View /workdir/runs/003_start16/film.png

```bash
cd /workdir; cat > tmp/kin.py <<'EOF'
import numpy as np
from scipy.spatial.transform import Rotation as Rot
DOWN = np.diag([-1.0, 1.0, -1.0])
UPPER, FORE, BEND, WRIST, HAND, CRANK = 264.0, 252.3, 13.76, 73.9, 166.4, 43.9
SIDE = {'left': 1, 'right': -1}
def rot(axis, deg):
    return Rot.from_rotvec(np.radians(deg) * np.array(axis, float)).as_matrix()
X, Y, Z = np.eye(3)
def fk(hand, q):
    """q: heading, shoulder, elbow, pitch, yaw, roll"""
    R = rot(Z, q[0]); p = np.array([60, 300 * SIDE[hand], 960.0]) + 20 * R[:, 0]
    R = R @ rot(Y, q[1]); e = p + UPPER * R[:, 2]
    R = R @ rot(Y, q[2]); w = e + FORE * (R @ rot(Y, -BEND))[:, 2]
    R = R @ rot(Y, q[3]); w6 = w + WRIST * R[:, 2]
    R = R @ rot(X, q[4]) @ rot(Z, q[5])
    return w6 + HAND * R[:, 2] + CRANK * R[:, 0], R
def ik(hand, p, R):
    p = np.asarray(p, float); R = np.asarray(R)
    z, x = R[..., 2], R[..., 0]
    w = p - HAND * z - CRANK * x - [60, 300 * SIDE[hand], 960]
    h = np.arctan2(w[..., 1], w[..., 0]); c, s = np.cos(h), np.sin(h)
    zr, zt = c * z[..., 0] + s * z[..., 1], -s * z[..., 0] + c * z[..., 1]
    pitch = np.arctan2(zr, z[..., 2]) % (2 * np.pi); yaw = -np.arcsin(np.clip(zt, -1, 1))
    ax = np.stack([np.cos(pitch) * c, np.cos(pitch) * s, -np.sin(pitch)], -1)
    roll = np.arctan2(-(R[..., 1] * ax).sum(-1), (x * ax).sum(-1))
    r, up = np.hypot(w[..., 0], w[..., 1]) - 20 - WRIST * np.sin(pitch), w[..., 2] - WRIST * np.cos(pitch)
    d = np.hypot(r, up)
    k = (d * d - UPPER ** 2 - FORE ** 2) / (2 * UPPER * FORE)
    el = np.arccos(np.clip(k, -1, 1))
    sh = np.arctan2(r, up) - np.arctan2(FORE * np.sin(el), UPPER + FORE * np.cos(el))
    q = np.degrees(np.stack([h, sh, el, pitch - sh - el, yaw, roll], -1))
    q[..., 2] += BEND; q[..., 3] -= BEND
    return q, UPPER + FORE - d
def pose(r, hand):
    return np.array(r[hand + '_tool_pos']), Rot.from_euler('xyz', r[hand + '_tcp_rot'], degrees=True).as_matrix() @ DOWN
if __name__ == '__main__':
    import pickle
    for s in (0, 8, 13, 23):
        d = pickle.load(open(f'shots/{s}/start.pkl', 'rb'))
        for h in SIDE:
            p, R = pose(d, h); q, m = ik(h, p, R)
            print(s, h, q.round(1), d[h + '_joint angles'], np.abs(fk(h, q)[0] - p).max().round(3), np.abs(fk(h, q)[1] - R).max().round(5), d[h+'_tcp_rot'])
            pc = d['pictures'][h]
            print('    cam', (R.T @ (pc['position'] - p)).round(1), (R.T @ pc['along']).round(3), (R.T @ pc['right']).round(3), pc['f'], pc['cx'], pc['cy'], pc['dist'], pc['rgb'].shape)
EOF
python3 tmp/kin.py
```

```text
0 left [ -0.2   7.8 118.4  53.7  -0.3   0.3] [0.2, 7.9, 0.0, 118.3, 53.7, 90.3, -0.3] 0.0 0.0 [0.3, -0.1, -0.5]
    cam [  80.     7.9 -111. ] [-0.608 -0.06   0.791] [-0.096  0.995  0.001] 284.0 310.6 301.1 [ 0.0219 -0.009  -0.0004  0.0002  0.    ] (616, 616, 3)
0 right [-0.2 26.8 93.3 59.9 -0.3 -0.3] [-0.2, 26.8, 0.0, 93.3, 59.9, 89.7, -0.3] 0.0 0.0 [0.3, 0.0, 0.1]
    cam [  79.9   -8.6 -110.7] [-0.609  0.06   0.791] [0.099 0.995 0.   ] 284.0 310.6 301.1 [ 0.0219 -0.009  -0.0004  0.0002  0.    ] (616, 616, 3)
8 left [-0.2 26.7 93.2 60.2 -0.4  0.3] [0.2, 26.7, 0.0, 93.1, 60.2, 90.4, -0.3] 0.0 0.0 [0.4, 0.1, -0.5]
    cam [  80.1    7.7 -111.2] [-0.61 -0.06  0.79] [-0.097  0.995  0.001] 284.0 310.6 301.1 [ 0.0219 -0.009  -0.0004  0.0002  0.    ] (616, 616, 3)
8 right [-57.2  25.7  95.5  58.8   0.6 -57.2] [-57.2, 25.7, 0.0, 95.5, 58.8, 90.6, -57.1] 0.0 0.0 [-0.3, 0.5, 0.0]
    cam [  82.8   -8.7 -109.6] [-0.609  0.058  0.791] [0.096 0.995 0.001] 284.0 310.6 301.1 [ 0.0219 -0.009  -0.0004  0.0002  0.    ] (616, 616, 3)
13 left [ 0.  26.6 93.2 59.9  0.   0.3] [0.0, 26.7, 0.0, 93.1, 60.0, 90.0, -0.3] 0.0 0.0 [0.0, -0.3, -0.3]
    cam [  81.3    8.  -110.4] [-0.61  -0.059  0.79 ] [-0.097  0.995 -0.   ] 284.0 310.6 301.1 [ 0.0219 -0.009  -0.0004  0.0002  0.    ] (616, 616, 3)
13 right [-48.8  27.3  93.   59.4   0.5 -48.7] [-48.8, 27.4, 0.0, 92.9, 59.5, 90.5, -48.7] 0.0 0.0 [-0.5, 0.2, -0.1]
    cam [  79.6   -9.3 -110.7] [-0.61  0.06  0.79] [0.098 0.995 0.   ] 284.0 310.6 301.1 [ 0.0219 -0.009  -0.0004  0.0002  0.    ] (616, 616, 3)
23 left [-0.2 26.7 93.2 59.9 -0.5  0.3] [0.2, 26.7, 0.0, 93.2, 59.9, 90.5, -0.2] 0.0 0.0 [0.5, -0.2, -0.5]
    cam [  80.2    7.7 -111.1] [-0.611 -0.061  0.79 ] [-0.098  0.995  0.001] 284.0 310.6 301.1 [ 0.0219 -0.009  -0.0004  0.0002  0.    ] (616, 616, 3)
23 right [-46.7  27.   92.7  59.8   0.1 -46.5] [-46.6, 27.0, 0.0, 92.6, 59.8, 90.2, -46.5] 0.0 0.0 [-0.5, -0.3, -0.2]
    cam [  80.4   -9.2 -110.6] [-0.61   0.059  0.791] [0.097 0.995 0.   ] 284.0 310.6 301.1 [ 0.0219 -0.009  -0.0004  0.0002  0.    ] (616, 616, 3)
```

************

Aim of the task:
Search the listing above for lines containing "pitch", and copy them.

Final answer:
    """q: heading, shoulder, elbow, pitch, yaw, roll"""
    pitch = np.arctan2(zr, z[..., 2]) % (2 * np.pi); yaw = -np.arcsin(np.clip(zt, -1, 1))
    ax = np.stack([np.cos(pitch) * c, np.cos(pitch) * s, -np.sin(pitch)], -1)
    r, up = np.hypot(w[..., 0], w[..., 1]) - 20 - WRIST * np.sin(pitch), w[..., 2] - WRIST * np.cos(pitch)
    q = np.degrees(np.stack([h, sh, el, pitch - sh - el, yaw, roll], -1))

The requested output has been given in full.